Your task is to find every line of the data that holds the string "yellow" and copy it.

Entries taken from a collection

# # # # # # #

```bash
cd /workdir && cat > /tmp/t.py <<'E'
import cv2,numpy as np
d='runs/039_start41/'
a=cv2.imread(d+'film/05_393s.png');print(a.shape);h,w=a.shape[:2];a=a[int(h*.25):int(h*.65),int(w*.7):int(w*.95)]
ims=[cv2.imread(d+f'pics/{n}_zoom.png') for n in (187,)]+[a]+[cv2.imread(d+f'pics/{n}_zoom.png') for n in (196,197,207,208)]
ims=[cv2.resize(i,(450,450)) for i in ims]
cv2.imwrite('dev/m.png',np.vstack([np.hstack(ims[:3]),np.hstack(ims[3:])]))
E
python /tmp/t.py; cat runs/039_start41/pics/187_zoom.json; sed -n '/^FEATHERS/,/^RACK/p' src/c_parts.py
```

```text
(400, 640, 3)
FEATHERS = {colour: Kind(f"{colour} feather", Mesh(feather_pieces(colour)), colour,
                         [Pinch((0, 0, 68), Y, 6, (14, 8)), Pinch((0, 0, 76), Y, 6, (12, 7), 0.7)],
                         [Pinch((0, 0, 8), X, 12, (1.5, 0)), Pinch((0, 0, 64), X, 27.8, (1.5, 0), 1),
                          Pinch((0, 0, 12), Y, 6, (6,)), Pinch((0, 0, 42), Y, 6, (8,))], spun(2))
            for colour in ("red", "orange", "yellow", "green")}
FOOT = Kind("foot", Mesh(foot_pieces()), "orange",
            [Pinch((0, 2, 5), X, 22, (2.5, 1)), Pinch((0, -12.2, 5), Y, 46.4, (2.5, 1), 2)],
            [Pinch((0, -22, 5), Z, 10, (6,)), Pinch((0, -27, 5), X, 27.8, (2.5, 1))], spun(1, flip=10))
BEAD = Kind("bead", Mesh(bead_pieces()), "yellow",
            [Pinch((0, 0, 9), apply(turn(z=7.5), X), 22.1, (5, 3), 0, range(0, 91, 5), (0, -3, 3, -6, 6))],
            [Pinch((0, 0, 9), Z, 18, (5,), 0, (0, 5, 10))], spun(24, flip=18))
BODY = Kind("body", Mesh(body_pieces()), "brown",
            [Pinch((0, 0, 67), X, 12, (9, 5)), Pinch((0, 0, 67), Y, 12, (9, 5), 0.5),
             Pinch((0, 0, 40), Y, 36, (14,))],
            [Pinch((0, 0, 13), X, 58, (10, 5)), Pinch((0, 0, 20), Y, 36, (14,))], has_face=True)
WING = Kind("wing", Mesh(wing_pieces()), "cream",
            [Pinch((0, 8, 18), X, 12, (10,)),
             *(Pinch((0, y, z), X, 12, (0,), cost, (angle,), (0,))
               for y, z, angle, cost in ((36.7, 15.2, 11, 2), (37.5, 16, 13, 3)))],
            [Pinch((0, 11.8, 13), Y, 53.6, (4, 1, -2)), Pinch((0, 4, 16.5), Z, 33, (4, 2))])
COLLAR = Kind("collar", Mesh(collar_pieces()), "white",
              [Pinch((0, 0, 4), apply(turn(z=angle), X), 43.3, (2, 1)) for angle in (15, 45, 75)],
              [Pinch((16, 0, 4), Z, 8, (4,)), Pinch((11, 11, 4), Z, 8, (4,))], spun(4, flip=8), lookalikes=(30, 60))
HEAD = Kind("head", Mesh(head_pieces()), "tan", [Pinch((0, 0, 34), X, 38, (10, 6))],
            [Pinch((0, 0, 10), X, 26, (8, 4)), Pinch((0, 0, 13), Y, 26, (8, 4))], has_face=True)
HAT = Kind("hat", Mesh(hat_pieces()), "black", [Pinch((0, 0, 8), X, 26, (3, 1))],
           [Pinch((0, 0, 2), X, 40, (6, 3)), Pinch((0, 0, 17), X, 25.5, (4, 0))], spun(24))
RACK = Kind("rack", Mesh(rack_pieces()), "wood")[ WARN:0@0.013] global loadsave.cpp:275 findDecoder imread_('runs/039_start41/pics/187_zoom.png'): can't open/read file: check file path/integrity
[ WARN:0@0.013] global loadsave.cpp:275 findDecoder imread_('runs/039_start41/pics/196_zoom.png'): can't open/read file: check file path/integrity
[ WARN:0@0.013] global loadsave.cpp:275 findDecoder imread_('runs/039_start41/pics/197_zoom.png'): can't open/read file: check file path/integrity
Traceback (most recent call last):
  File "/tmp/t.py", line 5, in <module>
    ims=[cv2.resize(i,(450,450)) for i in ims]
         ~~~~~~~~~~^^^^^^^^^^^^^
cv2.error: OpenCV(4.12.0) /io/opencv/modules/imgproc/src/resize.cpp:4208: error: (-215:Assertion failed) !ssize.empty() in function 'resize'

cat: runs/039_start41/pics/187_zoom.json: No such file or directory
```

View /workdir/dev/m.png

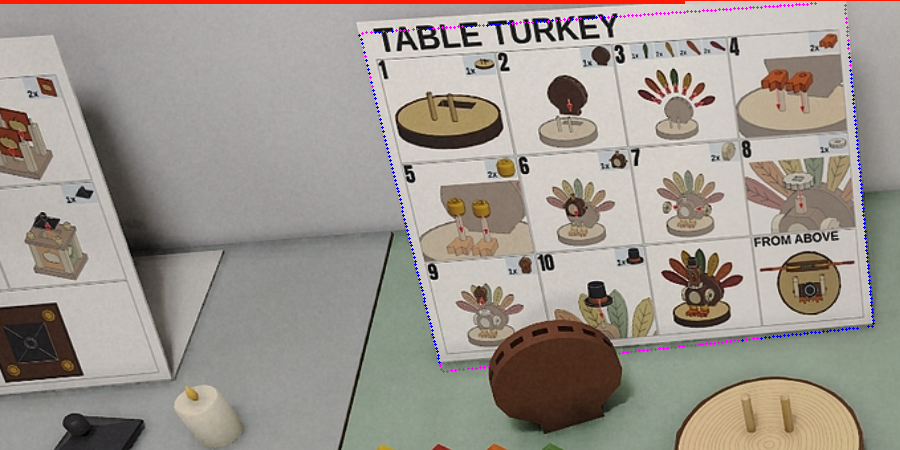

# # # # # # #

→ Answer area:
            for colour in ("red", "orange", "yellow", "green")}
BEAD = Kind("bead", Mesh(bead_pieces()), "yellow",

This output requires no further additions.